Posted March 29, 2022

President Wingard meets with city officials

Temple University President Dr. Jason Wingard and other university officials meet with Philadelphia Mayor Jim Kenney and Philadelphia Police Commissioner Danielle Outlaw to discuss safety solutions

President Wingard speaks with Commissioner Outlaw at a long table
Photography By: 
Joseph V. Labolito
Together, President Wingard and city leaders strategized safety solutions for campus.

Temple University President Dr. Jason Wingard as well Chief Operating Officer Ken Kaiser and Executive Director for Public Safety Charlie Leone met with Philadelphia Mayor Jim Kenney and Philadelphia Police Commissioner Danielle Outlaw last week to discuss campus safety issues.

Together, they discussed a full spectrum of strategies to address the crisis of gun violence in Philadelphia while also brainstorming potential prevention tactics and initiatives.

“As Philadelphia’s public university, it is imperative that Temple partners and meets regularly with top city officials including Mayor Kenney and Commissioner Outlaw in pursuit of solutions to our most difficult challenges. We share the same collective goals and are aligned on objectives for serving members of the broader community,” Wingard said.

The day after the meeting, Temple announced its next round of campus safety enhancements, which included a security upgrade grant program available to landlords of private residences near campus. Any landlord in the area can apply for a grant of up to $2,500 that can be used for security upgrades.

The new grant program has the potential to increase safety in North Philadelphia neighborhoods near campus, but additional initiatives were discussed during the meeting with city officials. One of those was the Real Time Crime Center (RTCC), an innovative unit that provides real time analytical and investigative support. Moving forward, both Temple and the Philadelphia Police Department would like to take a look at areas surrounding campus to see if there are opportunities to install RTCC cameras.

“Those cameras really are a difference maker,” Leone said. “The technology is just incredible, as the cameras link to a multi-agency intelligence network that is tracking crimes in real time.”

In the meeting, both Temple and the city expressed a desire to partner together more closely on a number of initiatives over the next several months. Specifically, President Wingard and Mayor Kenney discussed planning a large-scale event that is focused on bringing the community together.

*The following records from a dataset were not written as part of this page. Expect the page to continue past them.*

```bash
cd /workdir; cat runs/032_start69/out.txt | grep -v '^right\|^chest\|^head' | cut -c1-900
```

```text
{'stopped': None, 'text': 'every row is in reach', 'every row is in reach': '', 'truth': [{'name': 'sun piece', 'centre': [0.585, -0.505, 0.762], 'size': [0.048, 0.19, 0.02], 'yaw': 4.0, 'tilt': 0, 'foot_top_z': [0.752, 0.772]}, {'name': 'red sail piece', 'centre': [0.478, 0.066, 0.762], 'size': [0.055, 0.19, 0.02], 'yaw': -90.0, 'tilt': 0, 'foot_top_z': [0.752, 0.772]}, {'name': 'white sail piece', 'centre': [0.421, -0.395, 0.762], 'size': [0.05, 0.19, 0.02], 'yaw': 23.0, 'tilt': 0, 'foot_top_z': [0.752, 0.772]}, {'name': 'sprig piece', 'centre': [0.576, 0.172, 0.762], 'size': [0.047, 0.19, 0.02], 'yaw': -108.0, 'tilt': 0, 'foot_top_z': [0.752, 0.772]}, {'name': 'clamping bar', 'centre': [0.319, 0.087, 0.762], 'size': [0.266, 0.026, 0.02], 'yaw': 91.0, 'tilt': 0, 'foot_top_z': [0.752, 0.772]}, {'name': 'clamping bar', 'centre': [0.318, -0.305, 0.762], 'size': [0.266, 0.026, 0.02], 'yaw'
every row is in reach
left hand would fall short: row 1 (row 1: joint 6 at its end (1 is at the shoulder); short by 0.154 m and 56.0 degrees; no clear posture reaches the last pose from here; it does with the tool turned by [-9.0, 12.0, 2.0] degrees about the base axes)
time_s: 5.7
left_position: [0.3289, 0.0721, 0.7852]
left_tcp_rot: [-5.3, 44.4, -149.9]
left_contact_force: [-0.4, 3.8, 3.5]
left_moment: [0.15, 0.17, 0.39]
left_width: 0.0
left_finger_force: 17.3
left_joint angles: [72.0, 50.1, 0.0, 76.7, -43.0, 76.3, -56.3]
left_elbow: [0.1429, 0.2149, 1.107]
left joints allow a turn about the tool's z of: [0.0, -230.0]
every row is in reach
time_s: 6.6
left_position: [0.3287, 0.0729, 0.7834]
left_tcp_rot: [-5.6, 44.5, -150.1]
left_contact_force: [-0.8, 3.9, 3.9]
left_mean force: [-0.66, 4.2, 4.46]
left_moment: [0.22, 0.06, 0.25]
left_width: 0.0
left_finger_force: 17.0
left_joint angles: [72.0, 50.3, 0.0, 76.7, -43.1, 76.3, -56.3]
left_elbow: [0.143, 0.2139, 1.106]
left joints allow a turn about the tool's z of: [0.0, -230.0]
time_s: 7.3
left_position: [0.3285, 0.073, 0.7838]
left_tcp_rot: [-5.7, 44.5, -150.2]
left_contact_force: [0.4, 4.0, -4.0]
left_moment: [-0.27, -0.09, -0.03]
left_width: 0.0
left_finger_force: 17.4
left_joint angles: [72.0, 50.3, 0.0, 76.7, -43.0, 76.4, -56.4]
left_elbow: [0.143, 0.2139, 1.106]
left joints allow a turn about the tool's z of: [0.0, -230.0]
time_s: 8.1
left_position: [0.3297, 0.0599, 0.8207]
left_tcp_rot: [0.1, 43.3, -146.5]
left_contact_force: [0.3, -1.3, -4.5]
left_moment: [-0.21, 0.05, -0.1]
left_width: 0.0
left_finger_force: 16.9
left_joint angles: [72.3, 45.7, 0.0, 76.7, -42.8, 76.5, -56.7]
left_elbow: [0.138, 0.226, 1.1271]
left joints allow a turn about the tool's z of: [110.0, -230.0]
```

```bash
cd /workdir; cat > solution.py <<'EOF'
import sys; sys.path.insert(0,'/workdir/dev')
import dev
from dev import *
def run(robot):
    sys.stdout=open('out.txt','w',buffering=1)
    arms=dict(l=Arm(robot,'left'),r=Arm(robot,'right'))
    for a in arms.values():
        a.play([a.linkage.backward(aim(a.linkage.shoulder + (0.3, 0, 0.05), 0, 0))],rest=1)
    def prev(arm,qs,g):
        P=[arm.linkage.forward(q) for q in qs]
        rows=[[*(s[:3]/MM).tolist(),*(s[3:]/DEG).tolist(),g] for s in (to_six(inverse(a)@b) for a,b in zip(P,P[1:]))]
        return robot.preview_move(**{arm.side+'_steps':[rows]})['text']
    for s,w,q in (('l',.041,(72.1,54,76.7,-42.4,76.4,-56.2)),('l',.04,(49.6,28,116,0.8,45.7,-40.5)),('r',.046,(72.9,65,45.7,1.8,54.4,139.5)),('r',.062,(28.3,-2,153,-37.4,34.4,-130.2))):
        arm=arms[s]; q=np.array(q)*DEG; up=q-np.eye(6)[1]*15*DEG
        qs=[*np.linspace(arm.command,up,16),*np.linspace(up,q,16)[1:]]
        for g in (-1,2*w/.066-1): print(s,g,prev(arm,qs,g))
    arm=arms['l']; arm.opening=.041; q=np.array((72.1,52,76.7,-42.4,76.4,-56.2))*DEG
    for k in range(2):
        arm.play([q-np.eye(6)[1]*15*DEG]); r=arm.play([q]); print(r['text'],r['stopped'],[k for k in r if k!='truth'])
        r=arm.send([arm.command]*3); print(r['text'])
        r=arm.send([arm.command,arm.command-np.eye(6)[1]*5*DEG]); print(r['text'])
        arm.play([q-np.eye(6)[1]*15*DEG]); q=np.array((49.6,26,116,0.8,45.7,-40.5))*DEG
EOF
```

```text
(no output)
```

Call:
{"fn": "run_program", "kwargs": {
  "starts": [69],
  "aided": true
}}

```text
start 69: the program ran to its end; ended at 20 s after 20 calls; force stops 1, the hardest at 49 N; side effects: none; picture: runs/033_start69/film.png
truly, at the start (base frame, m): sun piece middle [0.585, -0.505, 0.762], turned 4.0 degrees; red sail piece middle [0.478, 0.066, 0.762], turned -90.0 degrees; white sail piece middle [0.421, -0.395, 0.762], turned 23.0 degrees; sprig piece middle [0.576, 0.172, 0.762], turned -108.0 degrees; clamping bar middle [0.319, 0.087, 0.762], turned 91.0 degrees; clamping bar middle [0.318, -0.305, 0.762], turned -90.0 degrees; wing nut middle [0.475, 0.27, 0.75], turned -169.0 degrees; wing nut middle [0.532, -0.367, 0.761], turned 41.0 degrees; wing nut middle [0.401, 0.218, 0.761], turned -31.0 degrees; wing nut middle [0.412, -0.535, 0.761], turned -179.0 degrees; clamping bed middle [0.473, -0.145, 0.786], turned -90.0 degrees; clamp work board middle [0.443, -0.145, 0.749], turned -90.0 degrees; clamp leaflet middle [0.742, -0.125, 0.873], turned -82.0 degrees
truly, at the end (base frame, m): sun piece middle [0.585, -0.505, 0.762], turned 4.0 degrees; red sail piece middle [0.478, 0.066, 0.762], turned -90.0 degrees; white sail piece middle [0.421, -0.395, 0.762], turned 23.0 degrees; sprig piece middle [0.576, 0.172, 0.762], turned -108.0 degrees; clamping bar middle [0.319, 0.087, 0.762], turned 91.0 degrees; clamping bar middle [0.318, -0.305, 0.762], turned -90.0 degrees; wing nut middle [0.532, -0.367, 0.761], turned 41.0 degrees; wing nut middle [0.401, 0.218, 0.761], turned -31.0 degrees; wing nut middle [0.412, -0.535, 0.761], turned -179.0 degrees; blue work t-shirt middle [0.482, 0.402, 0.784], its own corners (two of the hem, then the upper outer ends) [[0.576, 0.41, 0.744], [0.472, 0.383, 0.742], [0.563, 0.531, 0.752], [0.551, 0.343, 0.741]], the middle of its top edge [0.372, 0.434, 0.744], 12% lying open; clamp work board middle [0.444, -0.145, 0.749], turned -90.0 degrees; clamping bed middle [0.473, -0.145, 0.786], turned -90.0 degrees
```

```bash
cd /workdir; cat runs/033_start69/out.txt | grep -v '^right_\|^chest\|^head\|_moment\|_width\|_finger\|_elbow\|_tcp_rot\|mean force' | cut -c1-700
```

Some additional topics discussed were:

  • The desire to change the residency requirement for Philadelphia Police Officers, which is a deterrent to recruitment. Mayor Kenney noted that he is working on this.
  • Having the Temple and Philadelphia police work together to identify problematic crime trends, such as the AirBnb house parties which have begun to spring up in North Philadelphia.
  • Bridging the gap between young people and police officers, and devising specific programs that can do this.

“Overall, this was a very productive meeting, and there will be many more to come. Already since then, folks at Temple have connected with city officials via phone, and we’re all on the same page,” Kaiser said. “We’re in this together, and we’re going to work to find a solution together, as well.”